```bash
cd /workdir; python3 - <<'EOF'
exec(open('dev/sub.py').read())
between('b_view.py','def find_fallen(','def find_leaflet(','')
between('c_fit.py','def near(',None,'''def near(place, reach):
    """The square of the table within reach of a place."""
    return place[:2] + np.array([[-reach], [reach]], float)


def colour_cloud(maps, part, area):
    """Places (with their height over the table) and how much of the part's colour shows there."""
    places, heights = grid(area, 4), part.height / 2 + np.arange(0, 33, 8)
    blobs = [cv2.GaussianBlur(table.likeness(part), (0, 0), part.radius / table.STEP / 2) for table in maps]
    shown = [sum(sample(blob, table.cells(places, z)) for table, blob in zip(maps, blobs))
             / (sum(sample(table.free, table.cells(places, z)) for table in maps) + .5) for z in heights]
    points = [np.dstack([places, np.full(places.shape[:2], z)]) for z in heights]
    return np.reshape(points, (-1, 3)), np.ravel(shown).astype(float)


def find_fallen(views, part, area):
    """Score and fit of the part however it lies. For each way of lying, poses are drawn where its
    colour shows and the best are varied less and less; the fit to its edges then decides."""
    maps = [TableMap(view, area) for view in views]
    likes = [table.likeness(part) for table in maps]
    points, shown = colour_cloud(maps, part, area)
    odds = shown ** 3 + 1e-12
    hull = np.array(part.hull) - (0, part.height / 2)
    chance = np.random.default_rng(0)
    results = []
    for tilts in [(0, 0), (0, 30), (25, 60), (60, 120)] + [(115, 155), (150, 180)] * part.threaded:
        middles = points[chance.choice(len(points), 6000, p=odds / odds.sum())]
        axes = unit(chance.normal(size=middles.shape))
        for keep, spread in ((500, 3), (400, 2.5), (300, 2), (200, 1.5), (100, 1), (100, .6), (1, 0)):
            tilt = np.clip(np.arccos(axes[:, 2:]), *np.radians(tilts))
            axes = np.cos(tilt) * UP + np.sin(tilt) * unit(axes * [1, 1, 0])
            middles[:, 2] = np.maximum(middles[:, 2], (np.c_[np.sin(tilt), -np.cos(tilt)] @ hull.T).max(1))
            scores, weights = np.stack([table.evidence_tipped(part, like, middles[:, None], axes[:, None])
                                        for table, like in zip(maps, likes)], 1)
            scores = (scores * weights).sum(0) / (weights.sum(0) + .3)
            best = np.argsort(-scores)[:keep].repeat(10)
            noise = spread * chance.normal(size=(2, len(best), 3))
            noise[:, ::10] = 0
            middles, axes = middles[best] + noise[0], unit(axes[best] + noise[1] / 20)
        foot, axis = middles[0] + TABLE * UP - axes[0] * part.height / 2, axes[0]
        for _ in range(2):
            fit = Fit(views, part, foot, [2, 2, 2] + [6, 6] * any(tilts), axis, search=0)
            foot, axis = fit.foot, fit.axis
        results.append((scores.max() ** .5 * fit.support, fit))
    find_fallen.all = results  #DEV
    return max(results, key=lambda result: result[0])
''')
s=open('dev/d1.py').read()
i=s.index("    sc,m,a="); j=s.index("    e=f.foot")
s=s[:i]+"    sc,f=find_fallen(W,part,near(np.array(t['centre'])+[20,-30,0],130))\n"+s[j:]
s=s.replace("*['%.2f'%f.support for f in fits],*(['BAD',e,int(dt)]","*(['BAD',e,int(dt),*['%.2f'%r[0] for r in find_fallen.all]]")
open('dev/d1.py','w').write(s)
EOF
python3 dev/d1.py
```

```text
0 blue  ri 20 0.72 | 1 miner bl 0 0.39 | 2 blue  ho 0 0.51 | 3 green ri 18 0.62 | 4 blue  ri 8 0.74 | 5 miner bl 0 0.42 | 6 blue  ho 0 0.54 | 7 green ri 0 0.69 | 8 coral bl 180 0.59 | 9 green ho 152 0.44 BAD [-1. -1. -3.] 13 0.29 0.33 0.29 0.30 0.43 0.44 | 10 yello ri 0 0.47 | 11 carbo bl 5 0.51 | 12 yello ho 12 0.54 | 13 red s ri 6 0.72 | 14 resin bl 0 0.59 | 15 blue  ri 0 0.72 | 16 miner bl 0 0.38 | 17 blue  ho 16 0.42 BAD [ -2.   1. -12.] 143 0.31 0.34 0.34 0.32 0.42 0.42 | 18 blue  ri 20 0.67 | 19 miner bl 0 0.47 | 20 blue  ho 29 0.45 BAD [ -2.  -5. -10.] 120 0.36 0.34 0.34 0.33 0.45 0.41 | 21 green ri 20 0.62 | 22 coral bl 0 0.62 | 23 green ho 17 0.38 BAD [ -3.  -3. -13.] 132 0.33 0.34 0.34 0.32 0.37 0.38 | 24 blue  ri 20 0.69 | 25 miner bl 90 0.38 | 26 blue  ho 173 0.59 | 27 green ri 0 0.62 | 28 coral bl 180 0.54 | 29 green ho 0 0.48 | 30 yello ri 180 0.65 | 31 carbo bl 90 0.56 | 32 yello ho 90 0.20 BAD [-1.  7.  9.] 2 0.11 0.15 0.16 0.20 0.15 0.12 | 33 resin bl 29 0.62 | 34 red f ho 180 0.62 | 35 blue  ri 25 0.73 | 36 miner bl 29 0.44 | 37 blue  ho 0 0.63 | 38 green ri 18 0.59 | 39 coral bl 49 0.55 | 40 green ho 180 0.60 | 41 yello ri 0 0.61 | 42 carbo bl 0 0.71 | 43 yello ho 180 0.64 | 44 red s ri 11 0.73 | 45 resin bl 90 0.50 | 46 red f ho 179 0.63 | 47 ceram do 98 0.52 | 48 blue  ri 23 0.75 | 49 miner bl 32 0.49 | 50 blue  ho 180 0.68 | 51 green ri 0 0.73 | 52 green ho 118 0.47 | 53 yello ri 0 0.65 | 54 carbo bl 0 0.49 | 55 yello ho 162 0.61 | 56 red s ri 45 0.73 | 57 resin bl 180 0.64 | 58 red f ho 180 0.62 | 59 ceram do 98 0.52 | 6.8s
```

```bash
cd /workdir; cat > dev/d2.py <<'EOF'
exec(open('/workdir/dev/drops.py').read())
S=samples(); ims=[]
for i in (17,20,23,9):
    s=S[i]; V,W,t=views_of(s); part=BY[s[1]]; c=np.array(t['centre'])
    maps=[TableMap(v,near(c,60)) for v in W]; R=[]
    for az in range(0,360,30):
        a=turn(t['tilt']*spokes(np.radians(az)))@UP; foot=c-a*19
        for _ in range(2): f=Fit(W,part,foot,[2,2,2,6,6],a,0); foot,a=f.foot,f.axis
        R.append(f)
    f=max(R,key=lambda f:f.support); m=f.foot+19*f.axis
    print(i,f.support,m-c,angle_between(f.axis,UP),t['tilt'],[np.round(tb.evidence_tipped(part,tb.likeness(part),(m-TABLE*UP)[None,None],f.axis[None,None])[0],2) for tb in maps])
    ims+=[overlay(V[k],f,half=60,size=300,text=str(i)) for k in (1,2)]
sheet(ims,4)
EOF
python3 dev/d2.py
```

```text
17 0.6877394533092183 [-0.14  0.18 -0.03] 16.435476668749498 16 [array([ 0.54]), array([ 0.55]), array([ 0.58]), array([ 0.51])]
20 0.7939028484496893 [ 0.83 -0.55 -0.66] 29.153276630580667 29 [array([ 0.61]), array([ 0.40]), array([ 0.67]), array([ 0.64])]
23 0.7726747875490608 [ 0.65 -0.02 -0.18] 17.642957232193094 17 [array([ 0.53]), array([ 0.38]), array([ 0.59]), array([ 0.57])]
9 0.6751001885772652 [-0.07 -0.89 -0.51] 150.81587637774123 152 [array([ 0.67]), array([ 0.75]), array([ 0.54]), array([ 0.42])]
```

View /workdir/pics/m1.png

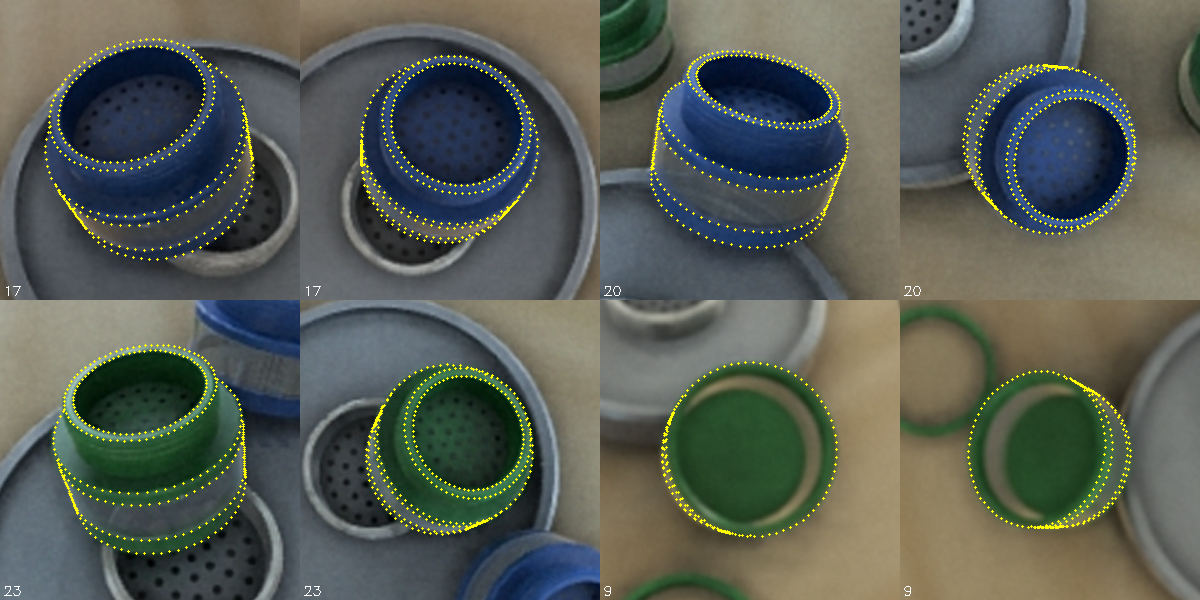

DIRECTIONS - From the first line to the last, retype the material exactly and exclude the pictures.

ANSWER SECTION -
```bash
cd /workdir; python3 - <<'EOF'
exec(open('dev/sub.py').read())
between('b_view.py','def find_fallen(','def find_leaflet(','')
between('c_fit.py','def near(',None,'''def near(place, reach):
    """The square of the table within reach of a place."""
    return place[:2] + np.array([[-reach], [reach]], float)


def colour_cloud(maps, part, area):
    """Places (with their height over the table) and how much of the part's colour shows there."""
    places, heights = grid(area, 4), part.height / 2 + np.arange(0, 33, 8)
    blobs = [cv2.GaussianBlur(table.likeness(part), (0, 0), part.radius / table.STEP / 2) for table in maps]
    shown = [sum(sample(blob, table.cells(places, z)) for table, blob in zip(maps, blobs))
             / (sum(sample(table.free, table.cells(places, z)) for table in maps) + .5) for z in heights]
    points = [np.dstack([places, np.full(places.shape[:2], z)]) for z in heights]
    return np.reshape(points, (-1, 3)), np.ravel(shown).astype(float)


def find_fallen(views, part, area):
    """Score and fit of the part however it lies. For each way of lying, poses are drawn where its
    colour shows and the best are varied less and less; the fit to its edges then decides."""
    maps = [TableMap(view, area) for view in views]
    likes = [table.likeness(part) for table in maps]
    points, shown = colour_cloud(maps, part, area)
    odds = shown ** 3 + 1e-12
    hull = np.array(part.hull) - (0, part.height / 2)
    chance = np.random.default_rng(0)
    results = []
    for tilts in [(0, 0), (0, 30), (25, 60), (60, 120)] + [(115, 155), (150, 180)] * part.threaded:
        middles = points[chance.choice(len(points), 6000, p=odds / odds.sum())]
        axes = unit(chance.normal(size=middles.shape))
        for keep, spread in ((500, 3), (400, 2.5), (300, 2), (200, 1.5), (100, 1), (100, .6), (1, 0)):
            tilt = np.clip(np.arccos(axes[:, 2:]), *np.radians(tilts))
            axes = np.cos(tilt) * UP + np.sin(tilt) * unit(axes * [1, 1, 0])
            middles[:, 2] = np.maximum(middles[:, 2], (np.c_[np.sin(tilt), -np.cos(tilt)] @ hull.T).max(1))
            scores, weights = np.stack([table.evidence_tipped(part, like, middles[:, None], axes[:, None])
                                        for table, like in zip(maps, likes)], 1)
            scores = (scores * weights).sum(0) / (weights.sum(0) + .3)
            best = np.argsort(-scores)[:keep].repeat(10)
            noise = spread * chance.normal(size=(2, len(best), 3))
            noise[:, ::10] = 0
            middles, axes = middles[best] + noise[0], unit(axes[best] + noise[1] / 20)
        foot, axis = middles[0] + TABLE * UP - axes[0] * part.height / 2, axes[0]
        for _ in range(2):
            fit = Fit(views, part, foot, [2, 2, 2] + [6, 6] * any(tilts), axis, search=0)
            foot, axis = fit.foot, fit.axis
        results.append((scores.max() ** .5 * fit.support, fit))
    find_fallen.all = results  #DEV
    return max(results, key=lambda result: result[0])
''')
s=open('dev/d1.py').read()
i=s.index("    sc,m,a="); j=s.index("    e=f.foot")
s=s[:i]+"    sc,f=find_fallen(W,part,near(np.array(t['centre'])+[20,-30,0],130))\n"+s[j:]
s=s.replace("*['%.2f'%f.support for f in fits],*(['BAD',e,int(dt)]","*(['BAD',e,int(dt),*['%.2f'%r[0] for r in find_fallen.all]]")
open('dev/d1.py','w').write(s)
EOF
python3 dev/d1.py
```

```text
0 blue  ri 20 0.72 | 1 miner bl 0 0.39 | 2 blue  ho 0 0.51 | 3 green ri 18 0.62 | 4 blue  ri 8 0.74 | 5 miner bl 0 0.42 | 6 blue  ho 0 0.54 | 7 green ri 0 0.69 | 8 coral bl 180 0.59 | 9 green ho 152 0.44 BAD [-1. -1. -3.] 13 0.29 0.33 0.29 0.30 0.43 0.44 | 10 yello ri 0 0.47 | 11 carbo bl 5 0.51 | 12 yello ho 12 0.54 | 13 red s ri 6 0.72 | 14 resin bl 0 0.59 | 15 blue  ri 0 0.72 | 16 miner bl 0 0.38 | 17 blue  ho 16 0.42 BAD [ -2.   1. -12.] 143 0.31 0.34 0.34 0.32 0.42 0.42 | 18 blue  ri 20 0.67 | 19 miner bl 0 0.47 | 20 blue  ho 29 0.45 BAD [ -2.  -5. -10.] 120 0.36 0.34 0.34 0.33 0.45 0.41 | 21 green ri 20 0.62 | 22 coral bl 0 0.62 | 23 green ho 17 0.38 BAD [ -3.  -3. -13.] 132 0.33 0.34 0.34 0.32 0.37 0.38 | 24 blue  ri 20 0.69 | 25 miner bl 90 0.38 | 26 blue  ho 173 0.59 | 27 green ri 0 0.62 | 28 coral bl 180 0.54 | 29 green ho 0 0.48 | 30 yello ri 180 0.65 | 31 carbo bl 90 0.56 | 32 yello ho 90 0.20 BAD [-1.  7.  9.] 2 0.11 0.15 0.16 0.20 0.15 0.12 | 33 resin bl 29 0.62 | 34 red f ho 180 0.62 | 35 blue  ri 25 0.73 | 36 miner bl 29 0.44 | 37 blue  ho 0 0.63 | 38 green ri 18 0.59 | 39 coral bl 49 0.55 | 40 green ho 180 0.60 | 41 yello ri 0 0.61 | 42 carbo bl 0 0.71 | 43 yello ho 180 0.64 | 44 red s ri 11 0.73 | 45 resin bl 90 0.50 | 46 red f ho 179 0.63 | 47 ceram do 98 0.52 | 48 blue  ri 23 0.75 | 49 miner bl 32 0.49 | 50 blue  ho 180 0.68 | 51 green ri 0 0.73 | 52 green ho 118 0.47 | 53 yello ri 0 0.65 | 54 carbo bl 0 0.49 | 55 yello ho 162 0.61 | 56 red s ri 45 0.73 | 57 resin bl 180 0.64 | 58 red f ho 180 0.62 | 59 ceram do 98 0.52 | 6.8s
```

```bash
cd /workdir; cat > dev/d2.py <<'EOF'
exec(open('/workdir/dev/drops.py').read())
S=samples(); ims=[]
for i in (17,20,23,9):
    s=S[i]; V,W,t=views_of(s); part=BY[s[1]]; c=np.array(t['centre'])
    maps=[TableMap(v,near(c,60)) for v in W]; R=[]
    for az in range(0,360,30):
        a=turn(t['tilt']*spokes(np.radians(az)))@UP; foot=c-a*19
        for _ in range(2): f=Fit(W,part,foot,[2,2,2,6,6],a,0); foot,a=f.foot,f.axis
        R.append(f)
    f=max(R,key=lambda f:f.support); m=f.foot+19*f.axis
    print(i,f.support,m-c,angle_between(f.axis,UP),t['tilt'],[np.round(tb.evidence_tipped(part,tb.likeness(part),(m-TABLE*UP)[None,None],f.axis[None,None])[0],2) for tb in maps])
    ims+=[overlay(V[k],f,half=60,size=300,text=str(i)) for k in (1,2)]
sheet(ims,4)
EOF
python3 dev/d2.py
```

```text
17 0.6877394533092183 [-0.14  0.18 -0.03] 16.435476668749498 16 [array([ 0.54]), array([ 0.55]), array([ 0.58]), array([ 0.51])]
20 0.7939028484496893 [ 0.83 -0.55 -0.66] 29.153276630580667 29 [array([ 0.61]), array([ 0.40]), array([ 0.67]), array([ 0.64])]
23 0.7726747875490608 [ 0.65 -0.02 -0.18] 17.642957232193094 17 [array([ 0.53]), array([ 0.38]), array([ 0.59]), array([ 0.57])]
9 0.6751001885772652 [-0.07 -0.89 -0.51] 150.81587637774123 152 [array([ 0.67]), array([ 0.75]), array([ 0.54]), array([ 0.42])]
```

View /workdir/pics/m1.png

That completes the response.